Em San Miniato, crianças são protagonistas no processo de ensino-aprendizagem
Publicado dia 01/03/2016
Publicado dia 01/03/2016
Por muitas vezes, as crianças são tratadas pelos adultos como recipientes vazios que precisam ser preenchidos com cultura, lições de História, Matemática, Ciências, capacidade de aprender a ler e escrever etc. Muitas escolas, no entanto, trabalham na perspectiva oposta, defendendo que os pequenos têm plena capacidade de protagonizar uma série de atividades, se for dado a eles a necessária autonomia.
Segundo essa concepção, a educação infantil não é aquele primeiro momento no qual a criança recebe de forma unilateral uma série de conteúdos, como se chegasse vazia à escola, mas como um espaço onde ela deve aprender brincando e desenvolver autonomia sobre si. Esses são alguns dos pressupostos com a qual a rede de ensino de San Miniato, na Itália, trabalha para educar os seus pequenos.
Inspiradas pelas ideias do pedagogo Loris Malaguzzi (1920-1994), que veio a desenvolver a pedagogia da escuta, e na experiência da vizinha Reggio Emilia, a cidade de San Miniato tem um processo intenso de formação de professores, segundo Valéria Andreeto Gonçalves, autora da dissertação de mestrado sobre as experiências de Reggio Emilia e San Miniato.
Essa formação é baseada em alguns aspectos que ela considera essenciais para o desenvolvimento de boa qualidade na educação infantil. “A relação criança-educador representa um elemento fundamental para a relação educativa.
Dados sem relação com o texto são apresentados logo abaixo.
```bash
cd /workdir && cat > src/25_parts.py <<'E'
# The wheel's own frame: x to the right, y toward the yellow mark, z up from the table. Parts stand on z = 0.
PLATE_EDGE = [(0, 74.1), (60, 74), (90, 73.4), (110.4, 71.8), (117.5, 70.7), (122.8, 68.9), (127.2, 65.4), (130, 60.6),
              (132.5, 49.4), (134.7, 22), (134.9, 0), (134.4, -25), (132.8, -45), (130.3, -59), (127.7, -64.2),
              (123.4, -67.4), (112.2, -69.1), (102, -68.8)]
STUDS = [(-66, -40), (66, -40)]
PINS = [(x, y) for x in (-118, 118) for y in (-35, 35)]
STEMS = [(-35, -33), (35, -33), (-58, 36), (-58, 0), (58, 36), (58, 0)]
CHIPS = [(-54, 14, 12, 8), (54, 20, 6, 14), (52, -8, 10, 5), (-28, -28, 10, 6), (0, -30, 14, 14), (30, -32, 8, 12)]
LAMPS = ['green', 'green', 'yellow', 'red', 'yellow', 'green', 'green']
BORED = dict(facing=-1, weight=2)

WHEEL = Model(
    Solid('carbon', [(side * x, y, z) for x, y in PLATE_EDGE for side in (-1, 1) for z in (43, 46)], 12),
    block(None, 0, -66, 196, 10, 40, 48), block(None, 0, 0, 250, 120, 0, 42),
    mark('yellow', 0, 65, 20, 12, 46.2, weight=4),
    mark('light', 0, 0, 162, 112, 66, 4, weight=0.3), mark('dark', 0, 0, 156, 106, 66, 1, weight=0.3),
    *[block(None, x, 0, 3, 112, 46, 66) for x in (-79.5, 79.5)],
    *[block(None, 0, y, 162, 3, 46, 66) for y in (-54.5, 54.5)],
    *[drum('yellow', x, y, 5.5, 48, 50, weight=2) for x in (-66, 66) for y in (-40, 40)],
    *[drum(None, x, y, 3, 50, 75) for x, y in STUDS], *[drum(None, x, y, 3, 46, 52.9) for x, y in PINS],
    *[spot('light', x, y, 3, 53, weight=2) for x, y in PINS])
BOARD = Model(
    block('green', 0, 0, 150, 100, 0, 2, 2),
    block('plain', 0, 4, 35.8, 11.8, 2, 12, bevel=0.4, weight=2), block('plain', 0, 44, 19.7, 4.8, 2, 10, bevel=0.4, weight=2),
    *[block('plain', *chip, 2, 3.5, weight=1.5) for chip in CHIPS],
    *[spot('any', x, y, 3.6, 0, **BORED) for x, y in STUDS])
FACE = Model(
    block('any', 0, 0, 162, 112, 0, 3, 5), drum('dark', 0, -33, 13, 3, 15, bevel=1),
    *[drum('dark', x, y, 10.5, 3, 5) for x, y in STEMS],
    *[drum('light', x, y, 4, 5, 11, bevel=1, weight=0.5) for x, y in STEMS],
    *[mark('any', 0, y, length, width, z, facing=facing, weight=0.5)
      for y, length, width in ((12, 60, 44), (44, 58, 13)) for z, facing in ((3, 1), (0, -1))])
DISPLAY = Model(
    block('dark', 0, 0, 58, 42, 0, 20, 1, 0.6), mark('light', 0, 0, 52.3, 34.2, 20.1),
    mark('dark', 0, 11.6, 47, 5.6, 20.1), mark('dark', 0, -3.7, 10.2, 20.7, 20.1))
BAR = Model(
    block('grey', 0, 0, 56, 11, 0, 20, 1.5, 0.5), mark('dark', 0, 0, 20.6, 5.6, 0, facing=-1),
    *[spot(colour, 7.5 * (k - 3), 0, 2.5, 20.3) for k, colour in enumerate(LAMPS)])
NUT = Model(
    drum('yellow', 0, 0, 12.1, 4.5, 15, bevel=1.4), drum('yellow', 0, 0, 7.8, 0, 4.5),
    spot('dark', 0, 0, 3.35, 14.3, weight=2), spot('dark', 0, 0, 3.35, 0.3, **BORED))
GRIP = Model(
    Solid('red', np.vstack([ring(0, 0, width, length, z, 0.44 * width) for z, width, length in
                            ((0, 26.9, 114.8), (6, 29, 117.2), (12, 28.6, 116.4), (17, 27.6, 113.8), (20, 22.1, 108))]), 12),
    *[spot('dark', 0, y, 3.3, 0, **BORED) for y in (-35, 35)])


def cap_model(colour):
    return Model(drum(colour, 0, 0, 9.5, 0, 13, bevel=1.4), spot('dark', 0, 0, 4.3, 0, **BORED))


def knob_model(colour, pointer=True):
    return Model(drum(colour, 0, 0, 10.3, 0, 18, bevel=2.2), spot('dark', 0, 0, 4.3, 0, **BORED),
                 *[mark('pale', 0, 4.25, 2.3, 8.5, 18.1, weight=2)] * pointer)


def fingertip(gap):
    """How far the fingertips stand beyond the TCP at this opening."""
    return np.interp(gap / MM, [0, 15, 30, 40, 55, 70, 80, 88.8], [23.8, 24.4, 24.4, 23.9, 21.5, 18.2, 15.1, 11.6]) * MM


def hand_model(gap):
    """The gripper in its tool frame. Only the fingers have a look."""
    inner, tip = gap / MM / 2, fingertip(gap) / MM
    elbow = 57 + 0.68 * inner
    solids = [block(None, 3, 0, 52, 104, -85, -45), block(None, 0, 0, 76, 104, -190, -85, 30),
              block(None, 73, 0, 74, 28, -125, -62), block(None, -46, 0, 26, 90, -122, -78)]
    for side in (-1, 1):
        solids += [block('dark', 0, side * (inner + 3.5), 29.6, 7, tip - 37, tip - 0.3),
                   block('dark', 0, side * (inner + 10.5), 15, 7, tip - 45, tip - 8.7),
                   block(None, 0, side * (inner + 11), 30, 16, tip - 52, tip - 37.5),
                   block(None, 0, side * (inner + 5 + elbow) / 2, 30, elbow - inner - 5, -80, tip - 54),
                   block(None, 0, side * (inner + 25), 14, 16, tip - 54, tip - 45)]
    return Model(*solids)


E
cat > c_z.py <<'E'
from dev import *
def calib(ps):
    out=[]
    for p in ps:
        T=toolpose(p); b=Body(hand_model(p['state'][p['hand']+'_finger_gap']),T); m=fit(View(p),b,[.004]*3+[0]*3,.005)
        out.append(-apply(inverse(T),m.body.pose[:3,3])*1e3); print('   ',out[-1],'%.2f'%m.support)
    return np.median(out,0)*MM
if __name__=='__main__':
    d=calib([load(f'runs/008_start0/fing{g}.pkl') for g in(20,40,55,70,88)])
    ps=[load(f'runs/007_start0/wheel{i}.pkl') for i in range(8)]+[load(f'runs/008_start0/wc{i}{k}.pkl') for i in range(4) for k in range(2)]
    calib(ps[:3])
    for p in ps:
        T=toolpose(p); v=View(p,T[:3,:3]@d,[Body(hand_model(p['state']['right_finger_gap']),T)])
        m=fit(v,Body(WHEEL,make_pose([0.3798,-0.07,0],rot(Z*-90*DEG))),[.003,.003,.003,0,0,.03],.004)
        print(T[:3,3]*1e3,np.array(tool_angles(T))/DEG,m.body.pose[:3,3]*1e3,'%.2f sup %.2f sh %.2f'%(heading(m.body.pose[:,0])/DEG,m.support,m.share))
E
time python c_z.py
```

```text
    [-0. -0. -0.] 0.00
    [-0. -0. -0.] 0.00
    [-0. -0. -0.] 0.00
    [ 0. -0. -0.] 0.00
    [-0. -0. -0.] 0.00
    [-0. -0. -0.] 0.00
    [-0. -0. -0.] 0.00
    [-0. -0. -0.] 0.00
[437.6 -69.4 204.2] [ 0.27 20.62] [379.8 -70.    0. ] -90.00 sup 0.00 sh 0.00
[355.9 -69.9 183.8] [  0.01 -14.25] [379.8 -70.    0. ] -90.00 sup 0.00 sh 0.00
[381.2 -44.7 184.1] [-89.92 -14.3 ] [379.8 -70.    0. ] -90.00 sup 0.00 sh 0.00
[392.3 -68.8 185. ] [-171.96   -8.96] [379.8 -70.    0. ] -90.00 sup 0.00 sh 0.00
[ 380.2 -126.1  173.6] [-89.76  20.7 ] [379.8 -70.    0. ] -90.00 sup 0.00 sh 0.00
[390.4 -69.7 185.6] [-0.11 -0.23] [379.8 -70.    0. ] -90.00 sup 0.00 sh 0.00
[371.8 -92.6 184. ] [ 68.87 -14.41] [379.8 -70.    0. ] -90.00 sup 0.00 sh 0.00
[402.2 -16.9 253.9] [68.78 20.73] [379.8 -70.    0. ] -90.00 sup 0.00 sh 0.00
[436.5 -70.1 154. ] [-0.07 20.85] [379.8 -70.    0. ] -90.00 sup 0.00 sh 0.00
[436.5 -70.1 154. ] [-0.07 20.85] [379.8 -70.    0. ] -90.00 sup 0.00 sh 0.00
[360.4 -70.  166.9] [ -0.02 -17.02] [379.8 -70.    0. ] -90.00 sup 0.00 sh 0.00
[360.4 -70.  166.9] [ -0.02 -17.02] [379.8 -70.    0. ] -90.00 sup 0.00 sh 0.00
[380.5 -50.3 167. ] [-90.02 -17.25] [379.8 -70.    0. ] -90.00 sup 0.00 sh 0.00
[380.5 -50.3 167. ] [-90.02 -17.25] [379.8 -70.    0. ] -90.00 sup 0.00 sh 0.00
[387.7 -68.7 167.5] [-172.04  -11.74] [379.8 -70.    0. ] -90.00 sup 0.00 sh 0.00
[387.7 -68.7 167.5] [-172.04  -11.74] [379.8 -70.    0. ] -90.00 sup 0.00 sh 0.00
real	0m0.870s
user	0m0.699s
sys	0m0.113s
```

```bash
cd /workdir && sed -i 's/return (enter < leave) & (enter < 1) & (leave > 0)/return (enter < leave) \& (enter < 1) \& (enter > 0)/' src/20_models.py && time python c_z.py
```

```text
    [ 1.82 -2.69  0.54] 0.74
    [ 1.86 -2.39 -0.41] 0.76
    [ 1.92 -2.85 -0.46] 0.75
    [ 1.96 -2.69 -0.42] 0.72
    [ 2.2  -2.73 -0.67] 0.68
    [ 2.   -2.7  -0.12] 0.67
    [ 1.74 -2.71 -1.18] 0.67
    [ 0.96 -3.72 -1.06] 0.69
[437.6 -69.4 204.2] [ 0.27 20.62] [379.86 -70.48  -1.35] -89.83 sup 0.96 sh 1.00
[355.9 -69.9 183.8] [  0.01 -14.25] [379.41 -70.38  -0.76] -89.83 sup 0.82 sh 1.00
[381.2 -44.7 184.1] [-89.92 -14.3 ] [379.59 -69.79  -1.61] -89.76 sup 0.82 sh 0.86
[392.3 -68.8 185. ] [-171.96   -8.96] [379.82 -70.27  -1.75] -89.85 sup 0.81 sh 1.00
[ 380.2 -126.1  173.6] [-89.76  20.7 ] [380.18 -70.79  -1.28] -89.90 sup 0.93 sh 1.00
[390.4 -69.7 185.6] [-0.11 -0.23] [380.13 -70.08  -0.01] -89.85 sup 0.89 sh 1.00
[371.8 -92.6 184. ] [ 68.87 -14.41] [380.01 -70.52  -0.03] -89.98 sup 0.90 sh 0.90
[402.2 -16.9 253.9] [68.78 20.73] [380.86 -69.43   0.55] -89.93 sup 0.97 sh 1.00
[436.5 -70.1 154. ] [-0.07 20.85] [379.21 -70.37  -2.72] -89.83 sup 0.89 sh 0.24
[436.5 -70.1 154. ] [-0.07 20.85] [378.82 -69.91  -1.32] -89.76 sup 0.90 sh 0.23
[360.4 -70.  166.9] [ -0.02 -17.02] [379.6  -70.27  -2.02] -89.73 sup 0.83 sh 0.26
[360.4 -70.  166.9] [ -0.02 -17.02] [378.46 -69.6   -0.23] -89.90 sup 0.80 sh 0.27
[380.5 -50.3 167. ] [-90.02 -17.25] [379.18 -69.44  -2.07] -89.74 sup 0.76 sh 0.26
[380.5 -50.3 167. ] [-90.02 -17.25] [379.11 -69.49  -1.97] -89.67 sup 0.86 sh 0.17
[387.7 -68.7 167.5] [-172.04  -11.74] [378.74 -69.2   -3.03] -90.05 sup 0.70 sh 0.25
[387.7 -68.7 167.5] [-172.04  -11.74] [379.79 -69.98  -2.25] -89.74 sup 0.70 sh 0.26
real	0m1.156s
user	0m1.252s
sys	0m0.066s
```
Sabemos que para conseguir se comunicar e interagir com outras pessoas é necessário tempo, principalmente se nos referimos a uma criança pequena”, escreve em sua dissertação.
Para Valéria, um primeiro elemento importante na prática docente, e um dos marcos da formação em San Miniato, é o estabelecimento de uma relação de confiança entre o estudante e o professor para que a criança se sinta à vontade para se expressar. Isso tem reflexo direto na no processo de ensino-aprendizagem.
“O educador se vale de instrumentos e competências para criar um contexto seguro, através do qual entra em relação com a criança, mediante ações, posturas e linguagens. Verbalizar a expressão em relação à criança (o educador fala com ela, explica, lhe dá segurança antes de agir, etc) serve para dar uma resposta e um sentido às suas mensagens”, escreveu Valéria.
Ao invés de um conteúdo pré-determinado pelos professores, o que é trabalhado na sala de aulas são projetos pensados e desenvolvidos pelos alunos em parceria com os docentes. A linguagem, as metas, a forma de desenvolvimento do tempo do estudante são construídos junto com eles.
Para isso é necessário organizar um espaço físico que seja agradável e de fácil adaptação para novas atividades. As escolas da cidade italiana são compostas por mesas leves, papéis, tintas, cordões, canetas, lápis de cor. Tudo à disposição das crianças e daquilo que elas desejam criar.
Nessa lógica pedagógica baseada num espaço físico mais flexível e no trabalho do projeto de cada estudante, o papel do professor é pensar processos que ajudem as crianças a consolidar os conceitos que estão aprendendo.
“Da mesma forma como o aprendizado não é dividido nem isolado em categorias, as crianças voltam a projetos e aprendizados prévios para pensar novamente sobre as mesmas ideias. As coisas se movem em espiral e se estendem. Há um sentido de continuidade e de concatenação. Esse é um ambiente criado por milhões de perguntas, pensamentos e ideias, cuidadosamente elaborados a partir da contínua colaboração entre todas as pessoas envolvidas: pais, professores, administradores e as criança”, relata em seu mestrado.
Ela estabelece ainda que, tanto Reggio Emilia quanto San Miniato apresentaram resultados expressivos em termos educacionais, mas que isso não aconteceu do dia para a noite e foi fruto de um intenso debate e de investimentos na educação pública.
“Uma das características que distinguiu Reggio Emilia e San Miniato das demais regiões da Itália foi o intenso investimento e envolvimento na educação das crianças pequenas, um sistema público integrado, apoiando o empenho de diferentes entidades gestoras, vinculadas a convênios recíprocos de natureza financeira, social e formativa”.
“Uma escolha de pluralidade, sustentabilidade, participação social, que permitiu responder à questão da multiplicidade de referências culturais e pedagógicas, de promover um aumento da qualidade dos serviços através da troca e do diálogo, e de aumentar o número de lugares com um investimento de recursos múltiplos: privados, estatais e municipais”, completa Valéria.